Niemann-Pick type C is a genetic disorder caused by mutations in NPC1 and NPC2 genes. The proteins coded by these genes work as a team to transfer cholesterol from lysosomes, the waste disposal systems of the cell. Malfunction of either of these proteins causes accumulation of cholesterol and other lipids. Individuals affected suffer from difficulty coordinating movements, poor muscle tone, liver disease, lung disease, and problems with basically all organs. Niemann-Pick disease is fatal and patients usually die before age of five. Also lysosomal membrane lipids have some role in cholesterol transportation. In this project that role is studied using molecular dynamics. This project is the topic of my masters thesis, which should be finished soon.

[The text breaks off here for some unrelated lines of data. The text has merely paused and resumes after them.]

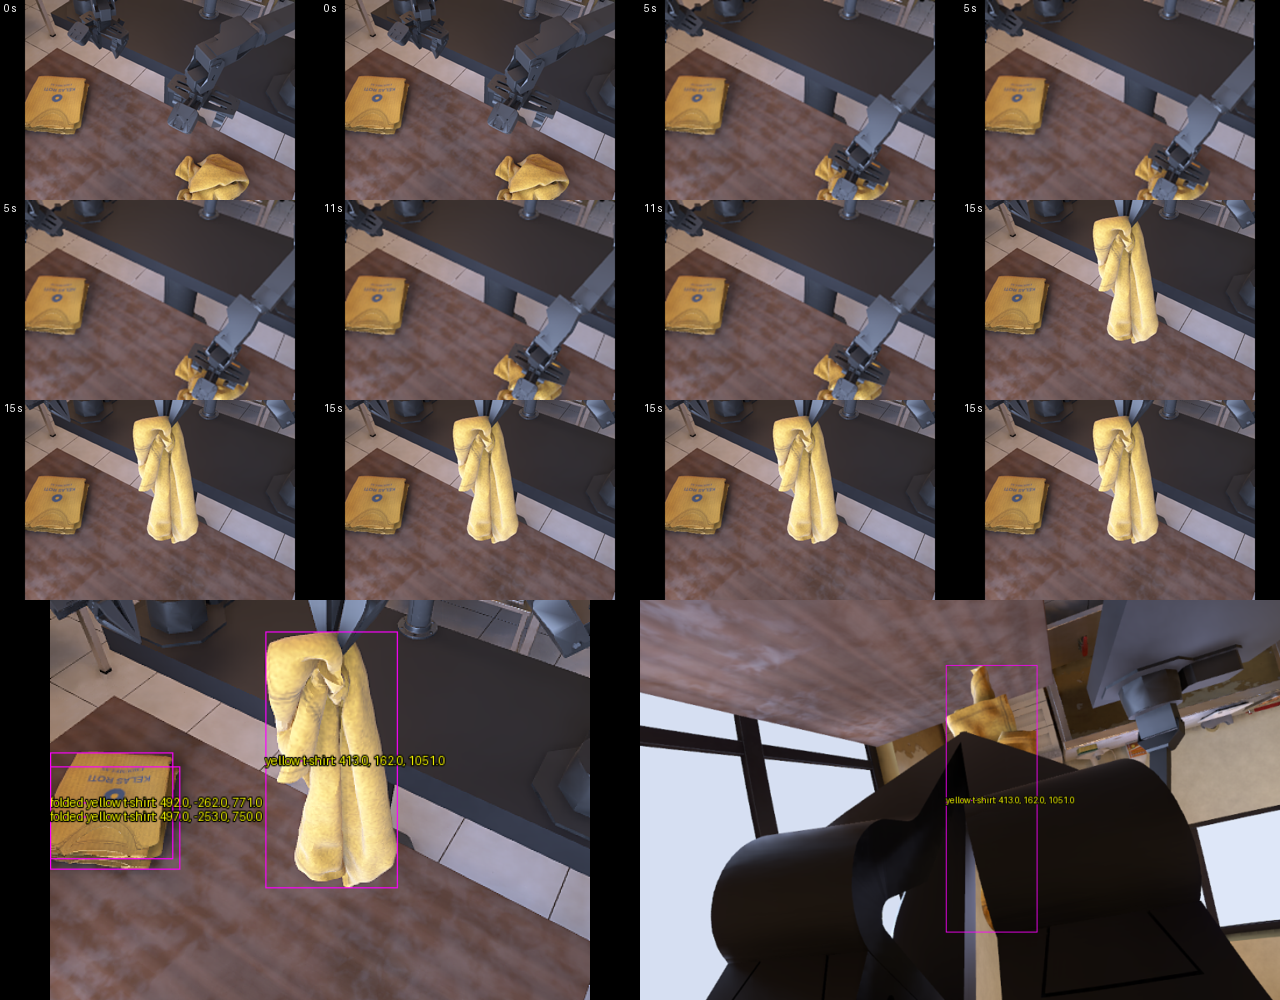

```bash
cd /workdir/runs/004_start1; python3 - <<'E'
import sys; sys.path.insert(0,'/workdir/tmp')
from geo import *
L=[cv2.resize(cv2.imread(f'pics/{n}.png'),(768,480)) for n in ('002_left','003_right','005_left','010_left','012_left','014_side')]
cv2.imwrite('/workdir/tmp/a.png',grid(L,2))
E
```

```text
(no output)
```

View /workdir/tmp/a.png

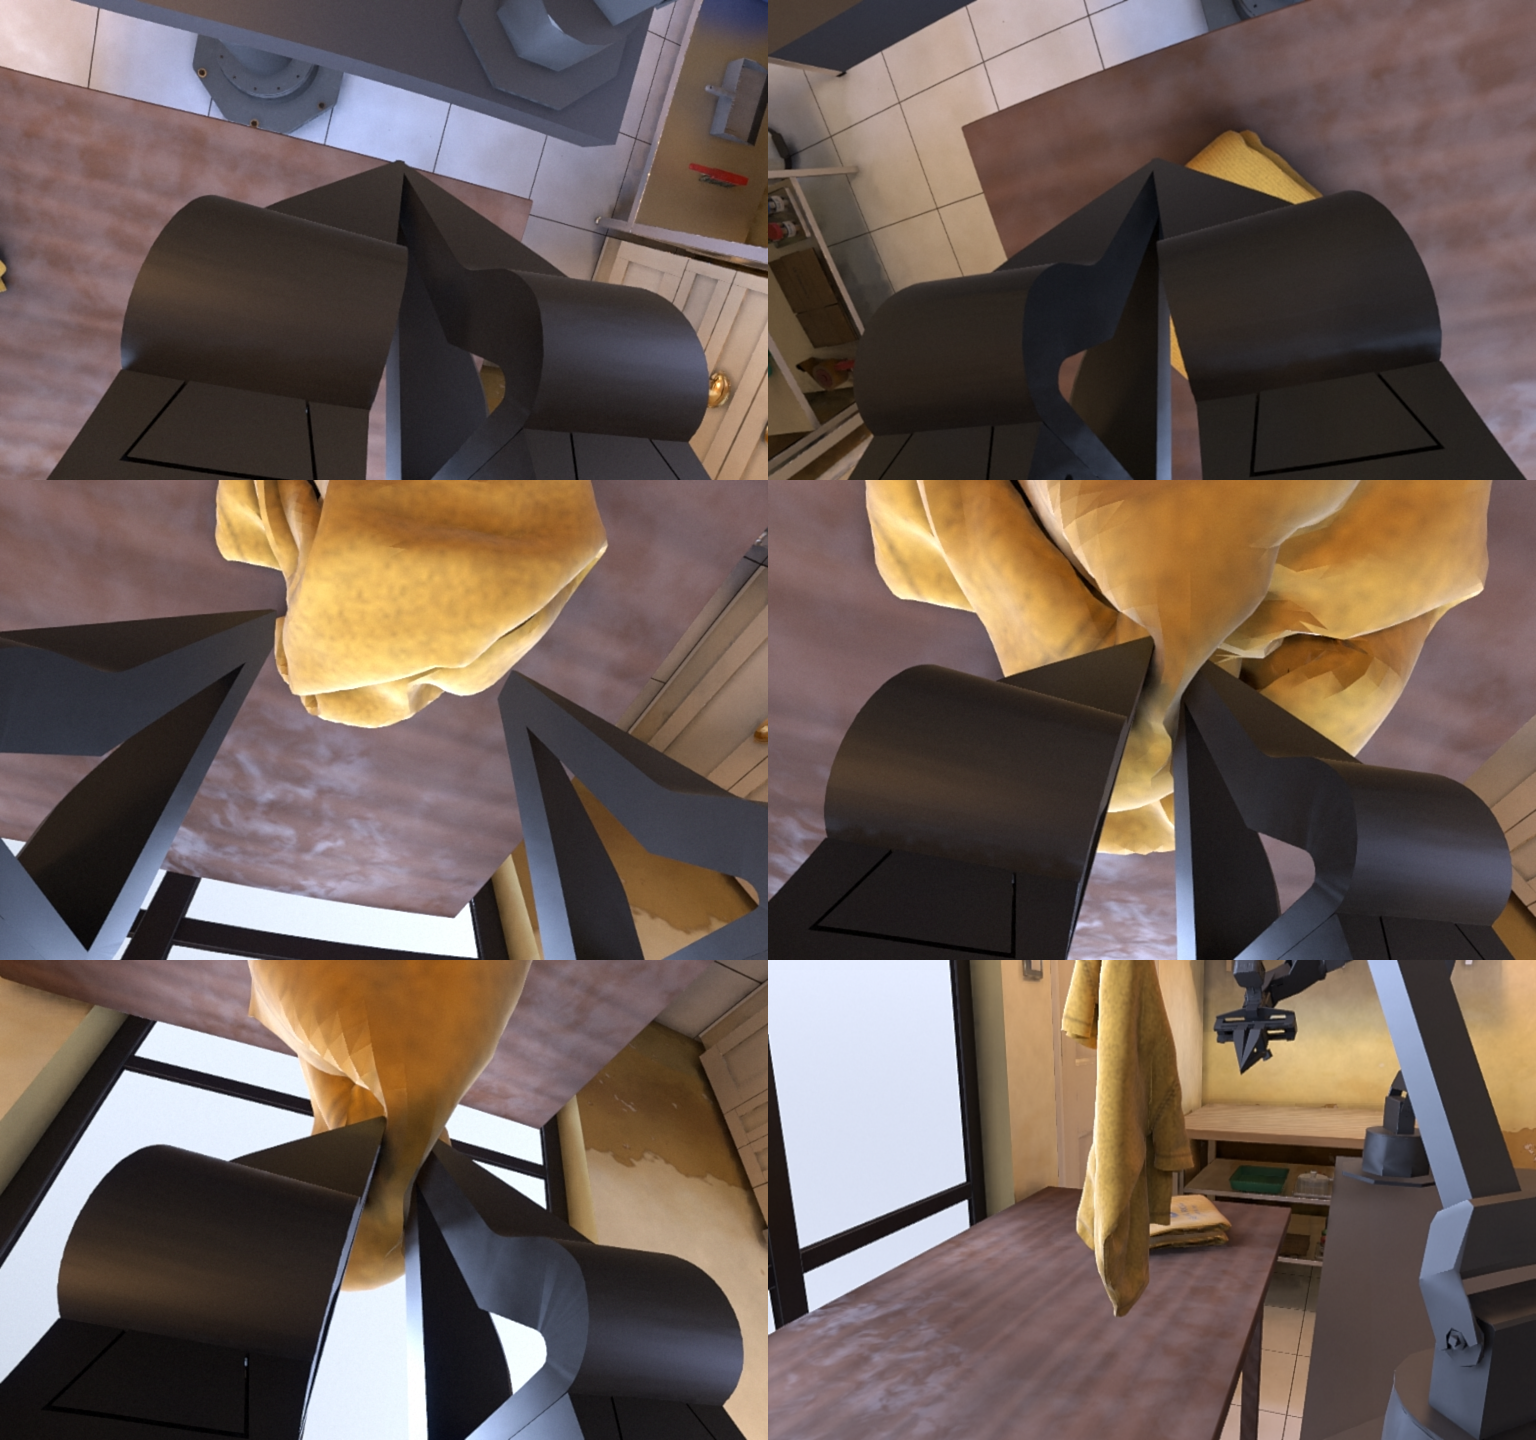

The permeability and flip-flop-properties of lipid bilayers containing oxysterols was studied using molecular dynamics simulations. The two chosen oxysterols were 27-hydroxy-cholesterol (HCH) and 7β-hydroxycholesterol (BCH). Bilayers containing these oxysterols were compared with bilayer containing non-oxidised cholesterol (CHOL) and bilayer without any sterols (pure POPC). Water molecules and oxalate-ions (OXA) were pulled through bilayers and free energy profiles were measured using umbrella sampling. Gromacs 4.6 and OPLS-AA force field were used in all simulations.
HDL (High Density Lipoprotein) is the smallest of the five major groups of lipoproteins which play an essential role in plasma lipid transport. HDL transports cholesterol from blood vessels to liver for excretion. As this “reverse cholesterol transport” decreases the risk of cardiovascular disease, HDL acting as a carrier of cholesterol is often called “good cholesterol”. Electrostatic properties of small particles like HDL affect their stability and interactions with for example lipid membranes. In this project the goal was to use molecular dynamics simulation to measure the zeta-potential of HDL particle. I also wrote my bachelor’s thesis about this topic.